The most powerful supercomputer system in the world
"The data recorded by each of the big experiments at the LHC will fill around 100 000 dual layer DVDs every year. To allow the thousands of scientists scattered around the globe to collaborate on the analysis over the next 15 years (the estimated lifetime of the LHC), tens of thousands of computers located around the world are being harnessed in a distributed computing network called the Grid."

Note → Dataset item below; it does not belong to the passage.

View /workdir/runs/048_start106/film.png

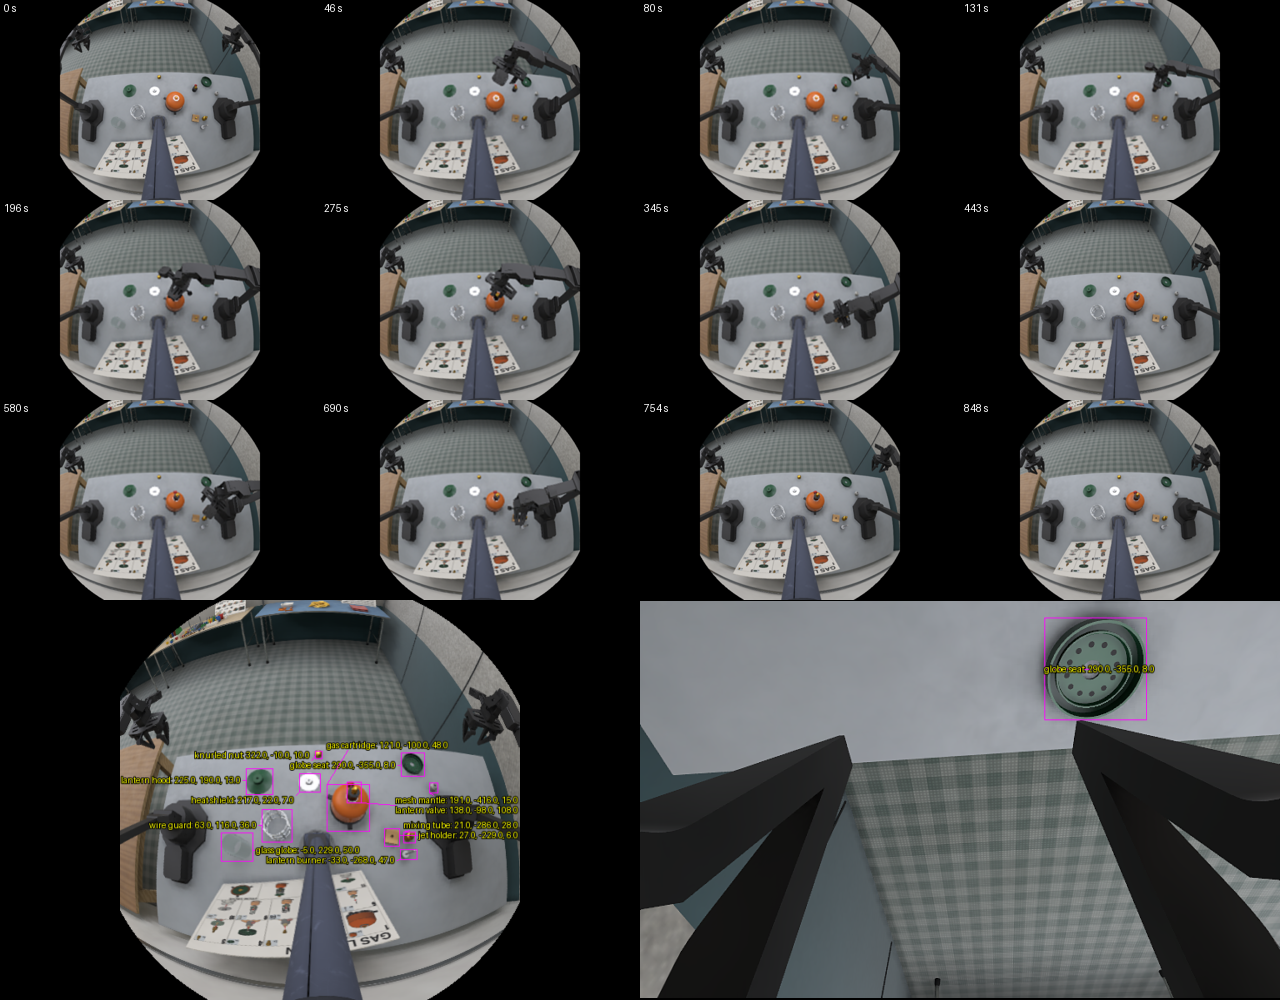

CMS: Compact Muon Solenoid
"The CMS detector is built around a huge solenoid magnet. This takes the form of a cylindrical coil of superconducting cable that generates a magnetic field of 4 teslas, about 100 000 times that of the Earth. The magnetic field is confined by a steel 'yoke' that forms the bulk of the detector's weight of 12 500 tonnes. An unusual feature of the CMS detector is that instead of being built in-situ underground, like the other giant detectors of the LHC experiments, it was constructed on the surface, before being lowered underground in 15 sections and reassembled.
Secret dimensions
"Some string theorists have taken this idea further to explain a mystery of gravity that has perplexed physicists for some time – why is gravity so much weaker than the other fundamental forces? Does its carrier, the graviton, exist and where? The idea is that we do not feel gravity’s full effect in the everyday world. Gravity may appear weak only because its force is being shared with other spatial dimensions.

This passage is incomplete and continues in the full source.